The asymmetric unit of the title compound contains one 4-aminopyridinium cation, one 4-nitrobenzoate anion and one 4-nitrobenzoic acid molecule. A proton transfer from the carboxyl group of 4-nitrobenzoic acid to atom N2 of 4-aminopyridine resulted in the formation of ions. This lead to the widening of C8—N2—C12 angle of the pyridine ring to 120.86 (9)°, compared to 115.25 (13)° in the unprotonated 4-aminopyridine (Anderson et al., 2005). This type of protonation is observed in various 4-aminopyridine acid complexes (Bhattacharya et al., 1994; Karle et al., 2003). The bond lengths and angles of the 4-aminopyridne are comparable to the values reported earlier for 4-aminopyridine (Chao & Schempp, 1977; Anderson et al., 2005).
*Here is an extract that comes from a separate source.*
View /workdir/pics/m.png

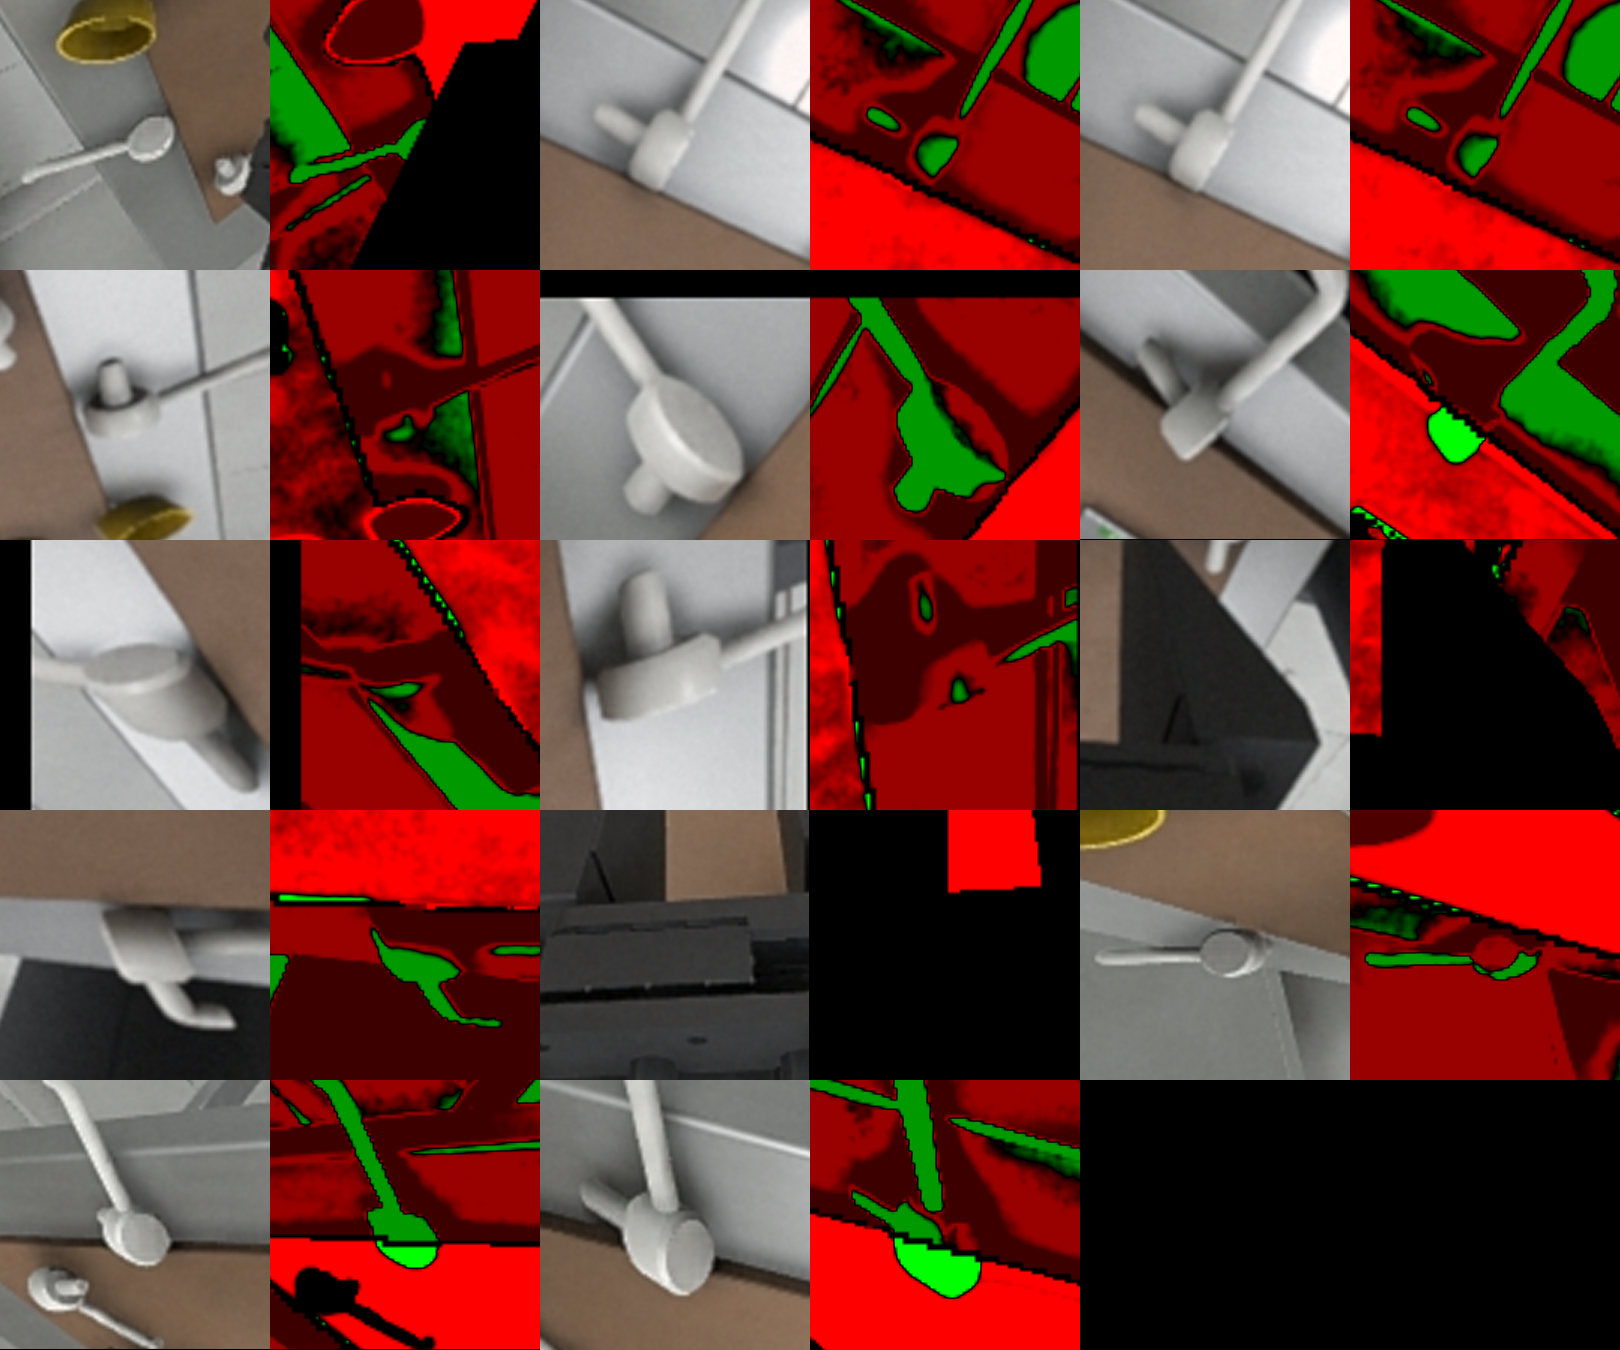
The bond lengths and angles of the 4-nitrobenzoic acid is found to be normal(Andrau & White, 2003).

The dihedral angle between the benzene rings of 4-nitrobenzoic acid (C1A-C6A) and 4-nitrobenzoate (C1B-C6B) units is 6.62 (5)°. The pyridine (N2/C8—C12) ring forms dihedral angles of 64.70 (5)° and 70.37 (5)°, respectively, with the C1A-C6A and C1B-C6B rings.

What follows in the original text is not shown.